- Conservation status: Least Concern (IUCN 3.1)

Scientific classification
- Kingdom: Animalia
- Phylum: Chordata
- Class: Actinopterygii
- Order: Syngnathiformes
- Family: Syngnathidae
- Genus: Hippichthys
- Species: H. cyanospilos
- Binomial name: Hippichthys cyanospilos (Bleeker, 1854)
- Synonyms: Doryichthys spaniaspis Jordan & Seale, 1907; Parasyngnathus wardi Whitley, 1948; Syngnathus cyanospilos Bleeker, 1854; Syngnathus kuhlii Kaup, 1856; Syngnathus mossambicus Peters, 1855; Syngnathus wardi (Whitley, 1948);

= Hippichthys cyanospilos =

- Authority: (Bleeker, 1854)
- Conservation status: LC
- Synonyms: Doryichthys spaniaspis Jordan & Seale, 1907, Parasyngnathus wardi Whitley, 1948, Syngnathus cyanospilos Bleeker, 1854, Syngnathus kuhlii Kaup, 1856, Syngnathus mossambicus Peters, 1855, Syngnathus wardi (Whitley, 1948)

Species of fish

Hippichthys cyanospilos, commonly known as the blue spotted pipefish or bluespeckled pipefish, is a marine fish belonging to the family Syngnathidae, native from the Indo-Pacific area.

==Description==
The blue-spotted pipefish is a small-sized fish that can reach a maximum length of 16 cm.
Its head is in the continuity of the body. The snout is tapered and have a medium length. The body has a somewhat angular appearance due to the presence of four discontinuous longitudinal ridges distributed over the dorsal and ventral side. The caudal fin is small and narrow. The body coloration may range from yellow to light brown through almost black. The color can be plain, spotted or mottled with white, yellow or light blue. The dorsal fin is usually whitish with 3-4 small brownish spots on each of its 20-28 rays.
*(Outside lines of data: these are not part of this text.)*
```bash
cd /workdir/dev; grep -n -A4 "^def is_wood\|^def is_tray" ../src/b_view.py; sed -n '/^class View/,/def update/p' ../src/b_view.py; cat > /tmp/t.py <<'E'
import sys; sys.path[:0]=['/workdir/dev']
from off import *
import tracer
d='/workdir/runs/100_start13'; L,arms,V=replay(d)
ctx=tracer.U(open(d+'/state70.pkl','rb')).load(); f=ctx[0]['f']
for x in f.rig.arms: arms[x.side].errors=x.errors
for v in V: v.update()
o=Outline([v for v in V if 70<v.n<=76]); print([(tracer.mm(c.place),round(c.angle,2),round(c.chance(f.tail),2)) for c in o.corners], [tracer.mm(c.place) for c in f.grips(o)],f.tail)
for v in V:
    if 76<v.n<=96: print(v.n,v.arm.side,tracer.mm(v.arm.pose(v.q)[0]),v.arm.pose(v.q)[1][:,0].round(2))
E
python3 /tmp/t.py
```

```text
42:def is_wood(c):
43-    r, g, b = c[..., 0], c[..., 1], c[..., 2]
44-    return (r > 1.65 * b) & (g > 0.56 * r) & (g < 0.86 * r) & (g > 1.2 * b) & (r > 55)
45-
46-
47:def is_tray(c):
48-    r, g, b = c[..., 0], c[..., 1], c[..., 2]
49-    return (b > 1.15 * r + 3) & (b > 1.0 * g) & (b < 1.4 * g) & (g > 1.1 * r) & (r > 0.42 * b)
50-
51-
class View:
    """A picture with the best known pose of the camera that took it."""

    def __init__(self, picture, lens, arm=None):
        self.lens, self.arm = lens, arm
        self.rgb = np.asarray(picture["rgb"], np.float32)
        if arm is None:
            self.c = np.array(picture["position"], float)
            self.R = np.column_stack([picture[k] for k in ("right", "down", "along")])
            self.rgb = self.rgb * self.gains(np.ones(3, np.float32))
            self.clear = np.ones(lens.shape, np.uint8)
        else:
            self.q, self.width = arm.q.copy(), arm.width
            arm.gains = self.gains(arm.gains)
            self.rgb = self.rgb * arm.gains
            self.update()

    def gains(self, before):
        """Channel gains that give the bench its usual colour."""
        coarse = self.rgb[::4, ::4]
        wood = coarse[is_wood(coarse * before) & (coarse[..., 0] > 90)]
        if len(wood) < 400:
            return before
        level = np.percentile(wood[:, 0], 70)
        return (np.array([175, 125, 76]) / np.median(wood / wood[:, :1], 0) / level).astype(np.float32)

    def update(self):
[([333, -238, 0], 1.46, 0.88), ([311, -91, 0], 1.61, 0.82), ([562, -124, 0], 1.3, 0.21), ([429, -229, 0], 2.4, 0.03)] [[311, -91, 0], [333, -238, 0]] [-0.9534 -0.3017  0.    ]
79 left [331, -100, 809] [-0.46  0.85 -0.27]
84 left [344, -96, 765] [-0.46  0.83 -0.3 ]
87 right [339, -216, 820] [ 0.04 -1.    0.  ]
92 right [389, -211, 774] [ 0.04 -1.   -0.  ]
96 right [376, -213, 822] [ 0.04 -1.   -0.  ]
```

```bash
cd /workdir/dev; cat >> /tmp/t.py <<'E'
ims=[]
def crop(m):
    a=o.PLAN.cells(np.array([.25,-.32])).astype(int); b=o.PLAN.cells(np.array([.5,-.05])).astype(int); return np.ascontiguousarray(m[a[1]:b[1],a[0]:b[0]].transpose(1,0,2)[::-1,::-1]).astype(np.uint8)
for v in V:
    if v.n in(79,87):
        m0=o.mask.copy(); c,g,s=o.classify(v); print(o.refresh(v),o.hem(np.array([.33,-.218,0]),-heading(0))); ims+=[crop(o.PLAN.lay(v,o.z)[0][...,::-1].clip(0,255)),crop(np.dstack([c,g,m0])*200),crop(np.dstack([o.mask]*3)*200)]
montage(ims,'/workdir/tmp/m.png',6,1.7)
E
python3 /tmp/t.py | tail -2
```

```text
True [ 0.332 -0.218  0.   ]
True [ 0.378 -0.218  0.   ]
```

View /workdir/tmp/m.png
==Distribution & habitat==
The blue-spotted pipefish is widespread throughout the tropical, subtropical and temperate waters of the Indo-Pacific from the eastern coast of Africa, Red Sea included, to Fidji and Philippines and from south Japan to north coast of Australia).

The blue-spotted pipefish likes the shallow waters of estuaries from small coastal rivers and mangrove area.

==Biology==
The bluespeckled pipefish feeds on planktonic crustacean.
It is ovoviviparous and it is the male who broods the eggs in its ventral brood pouch. The latter includes villi rich in capillaries that surround each fertilized egg creating a sort of placenta supplying the embryos. When fully grown, pups will be expelled from the pocket and evolve in complete autonomy.